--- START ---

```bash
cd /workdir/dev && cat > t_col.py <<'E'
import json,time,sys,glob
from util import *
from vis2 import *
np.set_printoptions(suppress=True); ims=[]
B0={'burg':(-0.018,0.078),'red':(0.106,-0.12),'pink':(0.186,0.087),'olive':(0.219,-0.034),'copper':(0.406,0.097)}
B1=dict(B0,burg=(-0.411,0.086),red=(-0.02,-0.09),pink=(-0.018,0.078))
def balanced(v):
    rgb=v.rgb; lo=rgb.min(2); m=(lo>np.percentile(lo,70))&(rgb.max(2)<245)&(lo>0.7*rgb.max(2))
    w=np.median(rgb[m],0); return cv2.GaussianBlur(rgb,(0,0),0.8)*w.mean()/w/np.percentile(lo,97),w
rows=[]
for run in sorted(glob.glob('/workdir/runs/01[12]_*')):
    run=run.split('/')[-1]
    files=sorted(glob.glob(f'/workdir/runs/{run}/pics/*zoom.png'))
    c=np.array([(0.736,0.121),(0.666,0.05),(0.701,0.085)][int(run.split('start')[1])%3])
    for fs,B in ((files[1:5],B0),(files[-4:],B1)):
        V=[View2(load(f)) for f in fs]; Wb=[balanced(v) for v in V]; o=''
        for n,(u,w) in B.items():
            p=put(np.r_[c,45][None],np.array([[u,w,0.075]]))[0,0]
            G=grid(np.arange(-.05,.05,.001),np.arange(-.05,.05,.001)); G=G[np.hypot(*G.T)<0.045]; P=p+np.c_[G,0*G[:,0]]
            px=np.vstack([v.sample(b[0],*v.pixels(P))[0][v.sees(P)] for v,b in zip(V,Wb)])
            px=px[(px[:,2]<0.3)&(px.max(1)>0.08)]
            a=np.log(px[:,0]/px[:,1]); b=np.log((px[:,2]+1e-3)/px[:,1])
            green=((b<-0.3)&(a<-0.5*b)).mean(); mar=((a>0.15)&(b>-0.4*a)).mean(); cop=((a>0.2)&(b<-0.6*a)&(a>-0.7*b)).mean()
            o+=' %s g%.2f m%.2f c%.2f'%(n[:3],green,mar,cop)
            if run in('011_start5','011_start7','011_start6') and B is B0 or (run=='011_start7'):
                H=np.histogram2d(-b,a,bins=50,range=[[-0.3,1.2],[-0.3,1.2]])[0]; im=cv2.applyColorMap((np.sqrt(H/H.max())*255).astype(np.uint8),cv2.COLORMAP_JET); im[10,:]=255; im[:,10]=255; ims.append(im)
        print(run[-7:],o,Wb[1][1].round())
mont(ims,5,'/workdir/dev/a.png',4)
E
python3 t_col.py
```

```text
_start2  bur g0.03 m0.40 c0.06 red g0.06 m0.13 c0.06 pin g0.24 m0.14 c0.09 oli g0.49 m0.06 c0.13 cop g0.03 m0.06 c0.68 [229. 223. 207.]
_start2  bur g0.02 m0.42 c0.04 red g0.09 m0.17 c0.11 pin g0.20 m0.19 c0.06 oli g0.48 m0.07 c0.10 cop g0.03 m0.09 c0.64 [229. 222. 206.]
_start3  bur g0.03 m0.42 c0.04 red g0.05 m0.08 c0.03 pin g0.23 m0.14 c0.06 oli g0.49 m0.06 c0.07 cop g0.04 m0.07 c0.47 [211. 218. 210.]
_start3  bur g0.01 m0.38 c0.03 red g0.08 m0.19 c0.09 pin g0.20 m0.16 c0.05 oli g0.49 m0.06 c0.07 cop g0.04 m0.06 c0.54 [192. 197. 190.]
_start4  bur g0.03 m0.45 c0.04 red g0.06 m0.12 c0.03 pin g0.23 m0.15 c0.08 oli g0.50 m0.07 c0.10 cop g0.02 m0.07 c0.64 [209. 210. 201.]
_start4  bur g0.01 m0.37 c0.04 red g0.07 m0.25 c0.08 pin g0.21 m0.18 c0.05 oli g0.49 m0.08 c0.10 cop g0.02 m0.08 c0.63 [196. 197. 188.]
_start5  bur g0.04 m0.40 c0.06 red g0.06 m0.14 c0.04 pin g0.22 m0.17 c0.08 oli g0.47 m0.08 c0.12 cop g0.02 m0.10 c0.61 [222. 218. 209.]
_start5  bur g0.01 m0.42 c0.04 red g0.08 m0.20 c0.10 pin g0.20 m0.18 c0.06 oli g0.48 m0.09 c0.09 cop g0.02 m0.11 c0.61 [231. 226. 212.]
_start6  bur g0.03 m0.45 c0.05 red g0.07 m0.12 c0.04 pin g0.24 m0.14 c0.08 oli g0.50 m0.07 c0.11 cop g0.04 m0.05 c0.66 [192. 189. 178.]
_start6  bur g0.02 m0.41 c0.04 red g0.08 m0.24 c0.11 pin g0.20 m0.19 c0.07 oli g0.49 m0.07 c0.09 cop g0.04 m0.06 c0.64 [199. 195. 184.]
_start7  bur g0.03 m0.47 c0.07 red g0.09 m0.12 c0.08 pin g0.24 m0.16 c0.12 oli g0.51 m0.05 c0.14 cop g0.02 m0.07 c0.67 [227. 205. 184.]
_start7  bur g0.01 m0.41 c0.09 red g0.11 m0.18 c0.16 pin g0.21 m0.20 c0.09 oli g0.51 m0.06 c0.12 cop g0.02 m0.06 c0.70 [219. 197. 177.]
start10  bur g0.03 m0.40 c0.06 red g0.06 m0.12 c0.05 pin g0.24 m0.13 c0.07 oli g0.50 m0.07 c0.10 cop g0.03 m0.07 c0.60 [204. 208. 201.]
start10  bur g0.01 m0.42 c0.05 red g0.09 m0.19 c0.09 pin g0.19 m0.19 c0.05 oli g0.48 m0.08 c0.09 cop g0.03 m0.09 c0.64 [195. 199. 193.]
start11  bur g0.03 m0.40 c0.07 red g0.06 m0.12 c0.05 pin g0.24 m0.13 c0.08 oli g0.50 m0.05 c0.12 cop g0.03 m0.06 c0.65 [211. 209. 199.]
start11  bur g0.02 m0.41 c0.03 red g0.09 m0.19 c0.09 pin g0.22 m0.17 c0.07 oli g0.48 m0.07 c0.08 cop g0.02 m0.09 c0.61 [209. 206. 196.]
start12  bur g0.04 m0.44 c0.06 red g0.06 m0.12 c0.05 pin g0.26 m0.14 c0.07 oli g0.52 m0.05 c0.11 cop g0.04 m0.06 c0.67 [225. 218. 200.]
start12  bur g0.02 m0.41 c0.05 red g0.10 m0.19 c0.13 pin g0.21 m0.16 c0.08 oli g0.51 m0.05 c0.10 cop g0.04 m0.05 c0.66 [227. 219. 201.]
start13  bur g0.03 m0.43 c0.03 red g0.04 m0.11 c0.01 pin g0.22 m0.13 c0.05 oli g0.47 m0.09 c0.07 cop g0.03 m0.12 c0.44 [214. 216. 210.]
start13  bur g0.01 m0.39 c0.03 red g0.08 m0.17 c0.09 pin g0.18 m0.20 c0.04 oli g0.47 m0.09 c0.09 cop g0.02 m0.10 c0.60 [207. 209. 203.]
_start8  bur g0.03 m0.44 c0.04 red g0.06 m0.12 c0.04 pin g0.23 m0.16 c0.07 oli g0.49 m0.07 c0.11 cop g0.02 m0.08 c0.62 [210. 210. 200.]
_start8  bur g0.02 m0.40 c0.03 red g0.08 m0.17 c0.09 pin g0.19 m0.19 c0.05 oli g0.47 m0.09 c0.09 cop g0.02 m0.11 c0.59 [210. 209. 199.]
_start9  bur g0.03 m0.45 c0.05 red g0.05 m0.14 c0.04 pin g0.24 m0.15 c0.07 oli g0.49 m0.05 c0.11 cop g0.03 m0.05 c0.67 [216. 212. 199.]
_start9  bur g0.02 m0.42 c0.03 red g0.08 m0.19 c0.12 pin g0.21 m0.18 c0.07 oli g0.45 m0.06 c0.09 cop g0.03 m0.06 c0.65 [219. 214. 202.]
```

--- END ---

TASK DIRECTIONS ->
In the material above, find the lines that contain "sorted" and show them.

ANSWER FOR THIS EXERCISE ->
for run in sorted(glob.glob('/workdir/runs/01[12]_*')):
    files=sorted(glob.glob(f'/workdir/runs/{run}/pics/*zoom.png'))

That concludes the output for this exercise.